One in nine Americans 65 and older have Alzheimer’s disease. It's a devastating condition that drastically changes a person and their family’s quality of life.
Decades of research have finally produced a promising drug - that experts hope could also prevent dementia symptoms from even developing in those at greatest risk.
National Health Reporter Erin Billups looks at a trial underway aimed at changing the future of Alzheimer’s disease.
For over 15 years, Ronald Reilley watched his sister Joan slip away as she battled Alzheimer's disease.
“She would be repeating things. She would be forgetting things,” said Reilley. “I mean, my sister was there, but her mind had left and it was very sad to see her go.”
About 6.5 million Americans are living with Alzheimer’s disease. It is estimated that number will double by 2050. Dr. Anton Porsteinsson, director of the Alzheimer's Disease Care, Research and Education Program at the University of Rochester said the so-called plaque and tangles that cause Alzheimer’s disease start building up in the brain 20 to 25 years before symptoms show.
“In the last two decades, we've come to the understanding that you don't wake up one day having Alzheimer's disease,” said Porsteinsson. “Our belief is that if we target those changes, we can prevent the cascade that then happens that ultimately leads to this accelerated brain cell death.”
At Rochester University’s School of Medicine, Porsteinsson and his team are exploring whether the onset of symptoms can be delayed, or even prevented.

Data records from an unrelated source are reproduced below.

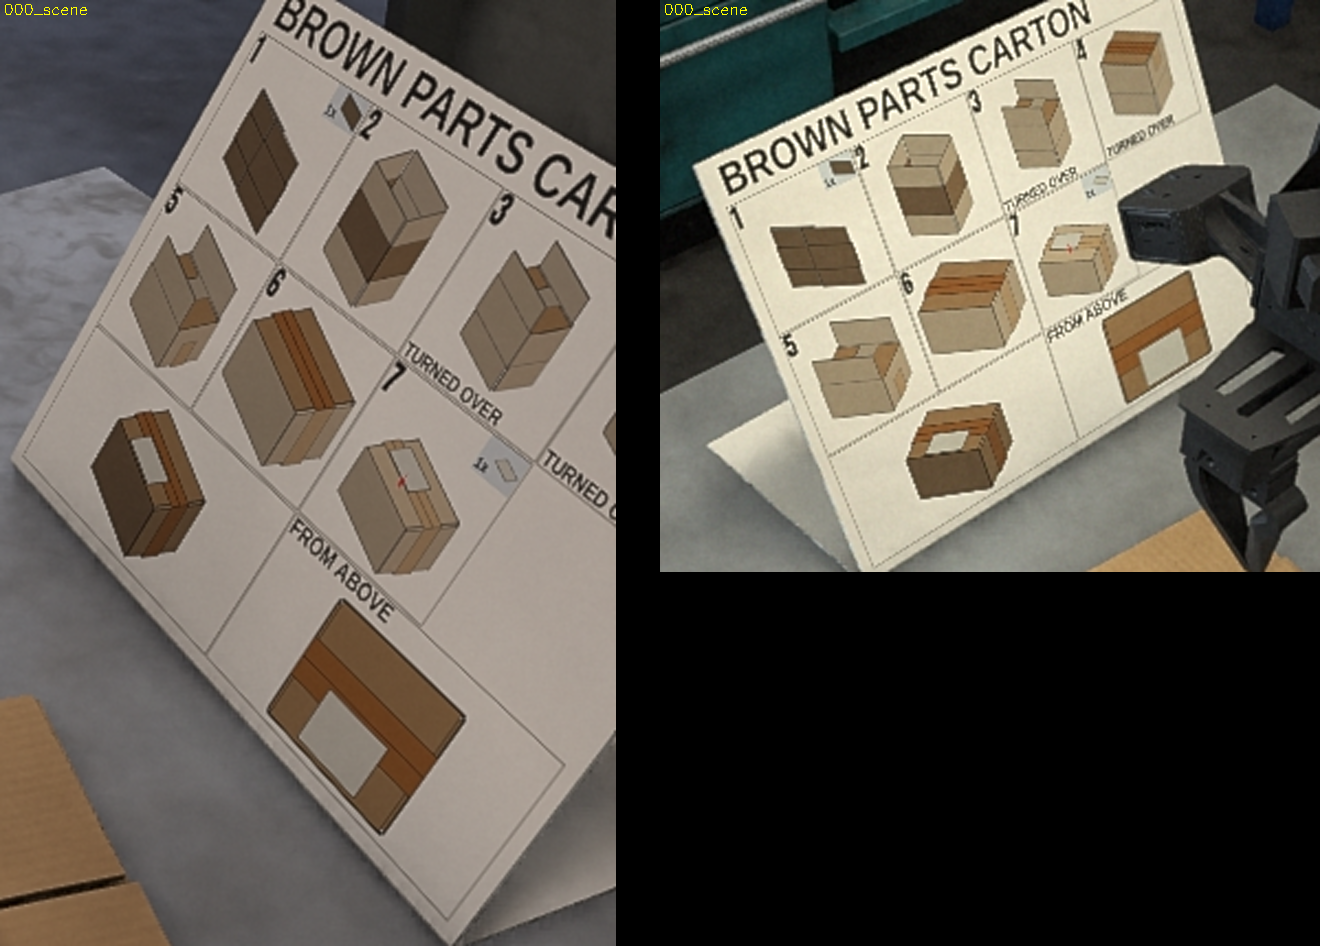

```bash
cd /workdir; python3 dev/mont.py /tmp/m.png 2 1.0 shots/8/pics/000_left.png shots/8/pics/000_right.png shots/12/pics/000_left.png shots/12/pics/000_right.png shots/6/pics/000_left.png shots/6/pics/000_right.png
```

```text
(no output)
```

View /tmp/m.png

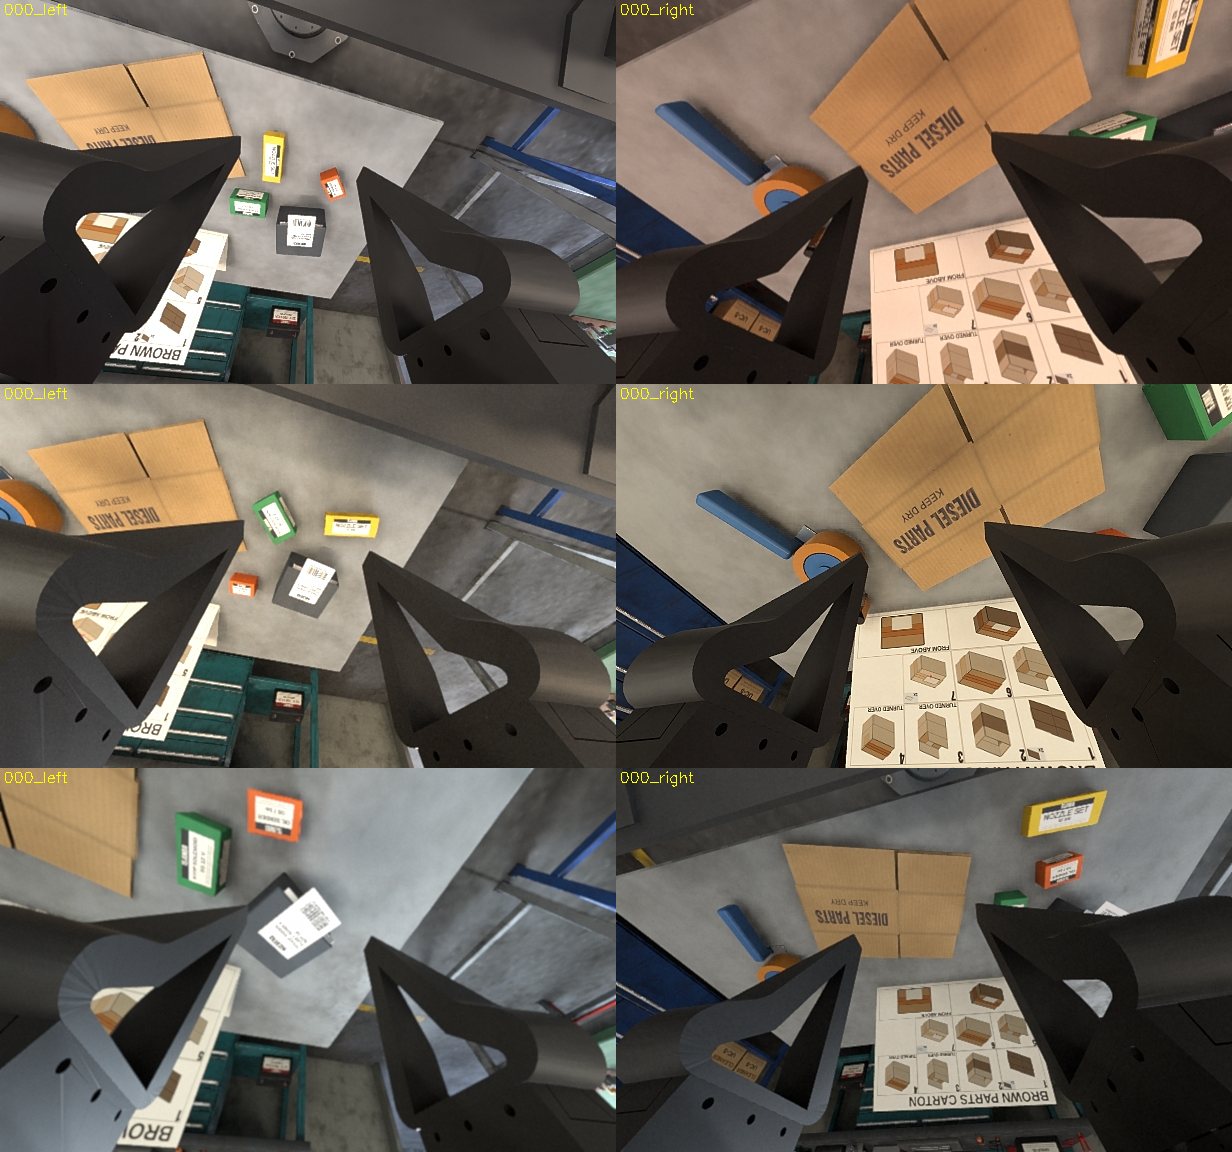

The university is one of 70 institutions taking part in the Ahead Study funded by National Institutes of Health
His team is using a medication already available to some Alzheimer’s patients experiencing cognitive impairment, Lecanemab, brand named Leqembi. It is the first FDA-approved drug proven to reduce beta amyloid plaque build up in the brain and slow the progression of Alzheimer's disease.
“We think that it's an opportune moment to take it much earlier in the disease course,” said Porsteinsson.
The double-blind clinical trials include people as young as 50, with a family history of Alzheimer’s, before they show signs of the disease.
Participants need to be in good cardiovascular health because in rare cases, the drug may cause bleeding in the brain.
“This drug it is so effective in clearing beta amyloid out of the brain. Beta amyloid can sit both on top of brain cells and in the arteries that kind of crisscross the brain and it will remove this toxic beta amyloid out of the arteries as well,” said Porsteinsson.
“But if that happens too quickly, before the vessel can kind of seal itself, you can have a temporary period where the vessel can become sleepy or leaky.”
At 70 years old Reilly volunteered for the study. He was told he also has the APOE 4 gene, which is shown to increase the risk of Alzhiemer’s. He felt he needed to participate in a study that may help pave the way to a world with fewer cases of Alzheimer’s disease.
“I saw what it did to my sister and how it affected her. And I know there's millions of people out there and the population is aging,” said Reilley. “In the long run, people have to do this. So I'm one of the ones.”
If lecanemab fails to slow progression in individuals with the APOE 4 gene, Porsteinsson said it may be back to square one. But he has been working with the drug for more than a decade and said he has never been more hopeful.
“We have strong faith and belief that this will work, but we have to prove it. This is a significant intervention. It's complex, it's costly, and we want to prove that it's effective,” said Porsteinsson.
Lecanemab infusions cost about $26,000. Porteinsson acknowledges it is a hefty price tag right now, but countered that when prevention is compared to the $320 billion annual cost of caring for Alzheimer’s patients, it may be worth it.
Eventually, experts hope manufacturing costs will go down and affordable generics will become available.